Почти столь же важную роль, как пьеса Зорина, сыграло в открытии свежих перспектив для советского театра возобновление «Клопа» Маяковского в 1954 г., вызвавшее огромный интерес публики. Новая встреча с резким, прямым языком Маяковского (и Хемингуэя — пожалуй, из зарубежных писателей он пользовался у молодого поколения наибольшей популярностью) снабдила русских образцом неусложненных форм рассуждения. Одновременно свежий взгляд на постановку Мейерхольда, которая долгие годы была под запретом, напомнил новому поколению о выразительных возможностях нереалистической режиссуры. У стерильного и помпезного схематизма системы Станиславского, которая превратилась в официальный сценический метод социалистического реализма, появился конкурент. И, получив возможность выбора, публика тотчас решительно отдала предпочтение новым постановкам, чем явно привела партийные власти в полное замешательство.
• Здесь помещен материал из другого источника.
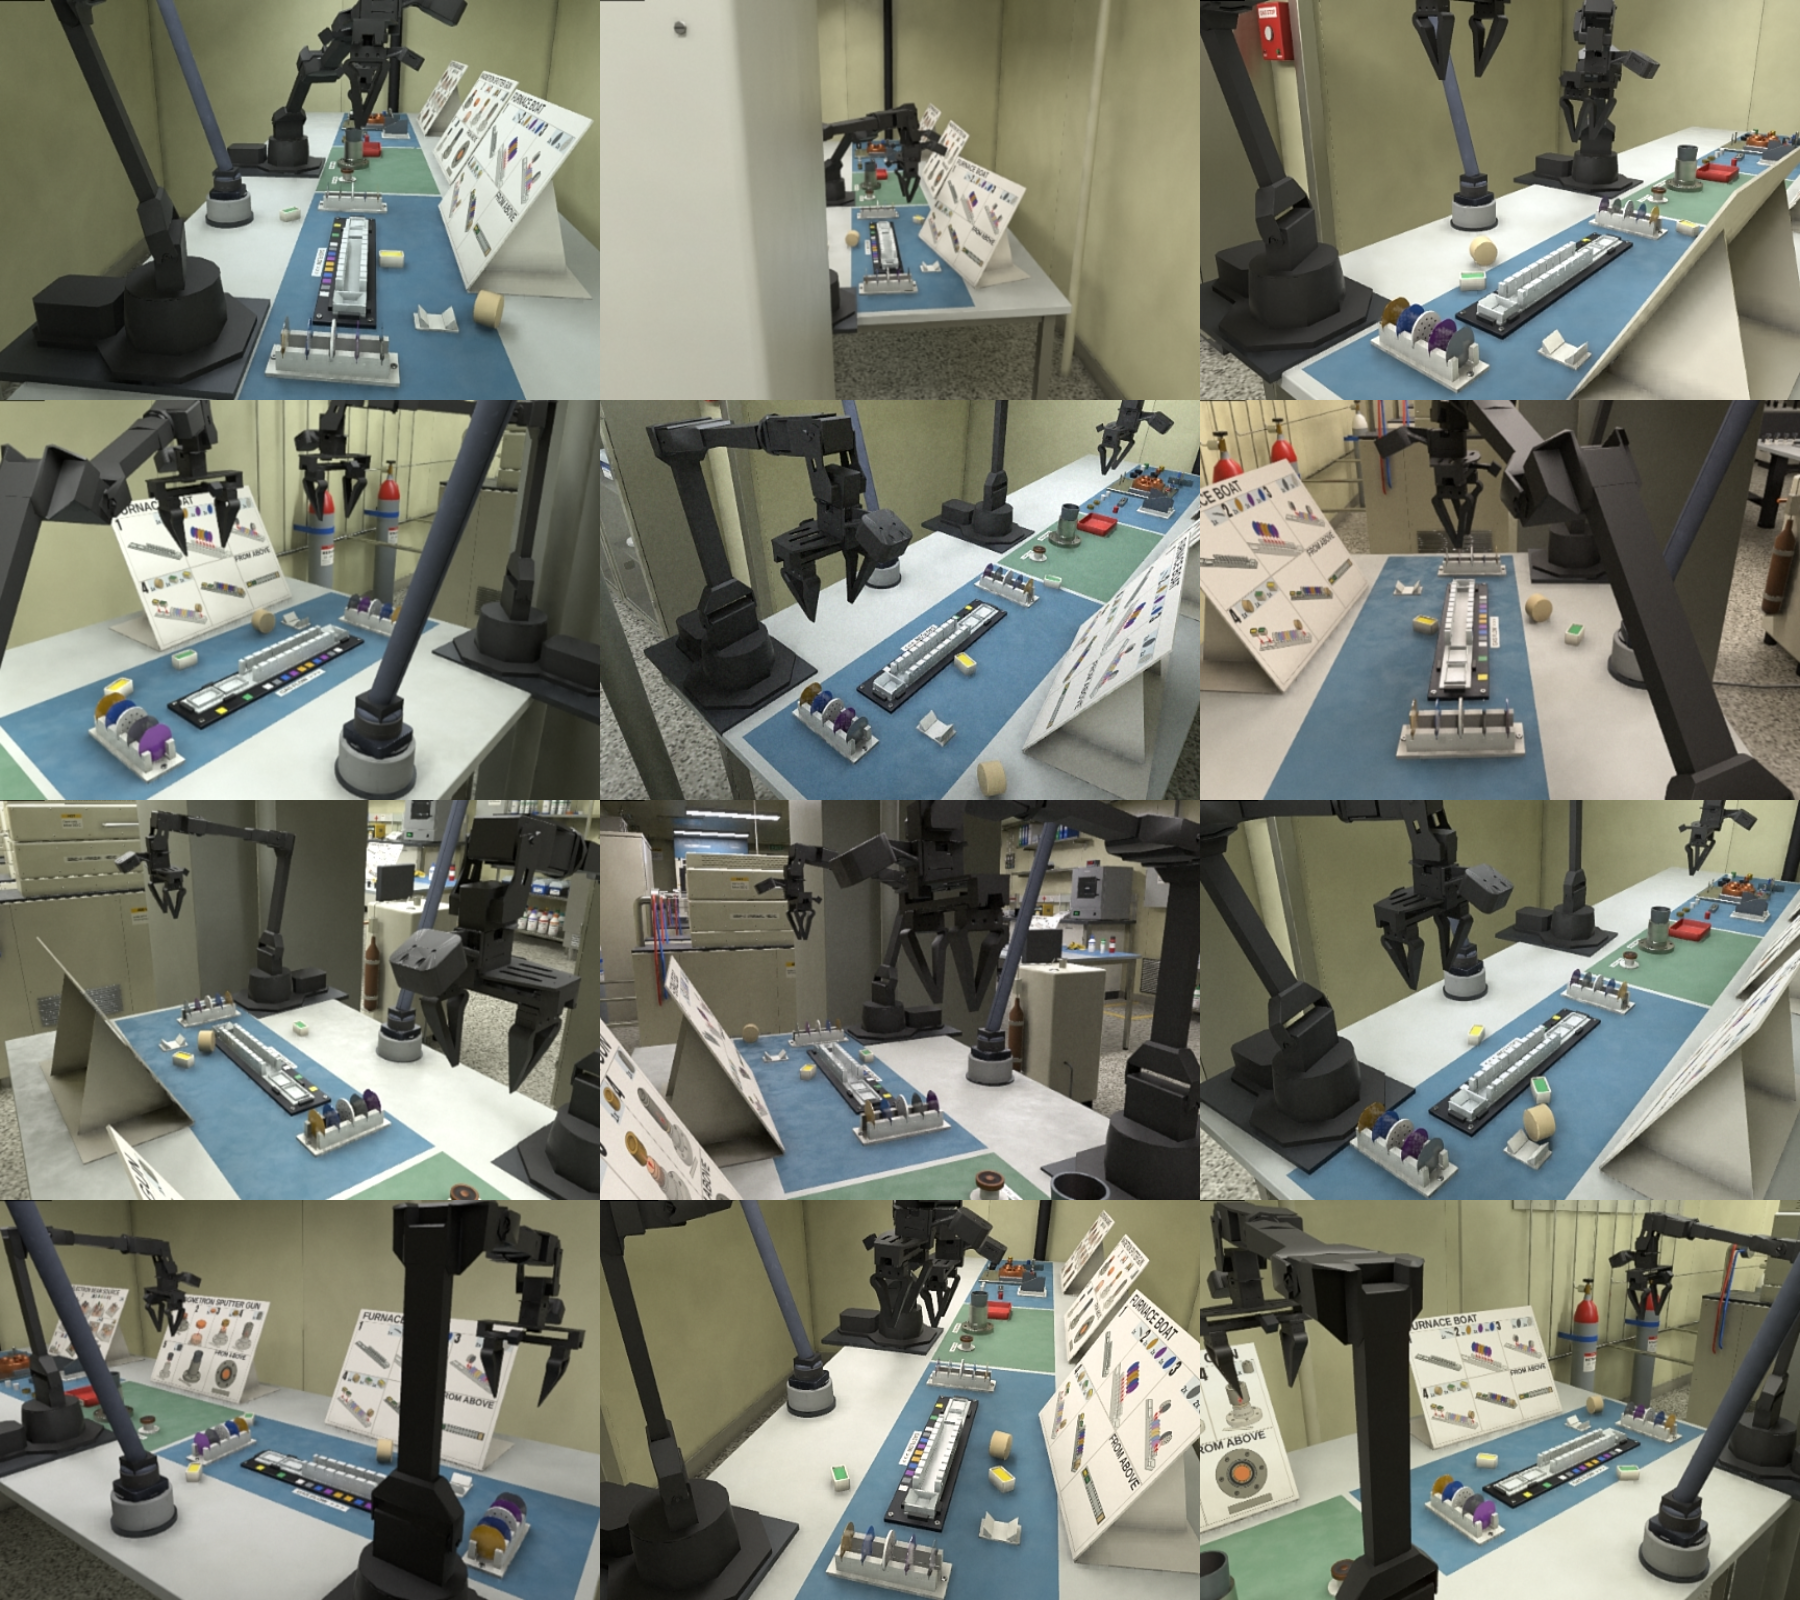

Более современные режиссерские методы заявили о себе в 1955 г. в новой постановке Охлопковым «Гамлета». Охлопков как бы воскрешал приемы своего учителя Мейерхольда, стремясь воплотить в жизнь его мечту о совершенно новом «Гамлете». Наиболее радикально порвал с театром сталинской эпохи режиссер Николай Акимов, чья «формалистическая» постановка «Гамлета» в начале 30-х гг. вызвала у Сталина резкие нарекания[1553]
.Не в пример театральным бюрократам сталинской эпохи Акимов — современный художник и независимый философ. Его концепция нового театра прежде всего подчеркивает важность различения театра и кинематографа, которые в сталинскую эпоху составляли как бы две стороны одной тусклой, невзрачной медали. Роль театра в культурном развитии уникальна — по двум основным причинам. Во-первых, пьесам, по утверждению Акимова, присуща «материальность» — ощущение физической непосредственности, которое могут создать только реальные люди, вещи и краски. Неумение развить это ощущение непосредственного контакта идет в значительной степени от консервативной приверженности условиям «механической» сцены XVIII в. и от нежелания смело экспериментировать с «электрической» сценой современности.
Второй и даже более важный фактор, различающий кинематограф и театр, — это зрительское участие. Спектакль — это когда «между двумя живыми половинами театра — сценой и зрительным залом — идет непрерывный диалог… Единственный небогатый диалог, доступный кинозрителю, — это связь с киномехаником, да и то если он плохо исполняет свои обязанности и рамка кадра влезает на середину экрана»[1554]
. Второй выдающийся постановщик-экспериментатор на ленинградской сцене, Георгий Товстоногов, тоже подчеркивал важность диалога между живыми исполнителями и живой аудиторией, говоря об уникальной возможности создать особую атмосферу — «напряженная тишина на сцене и, насколько возможно, в зрительном зале»[1555].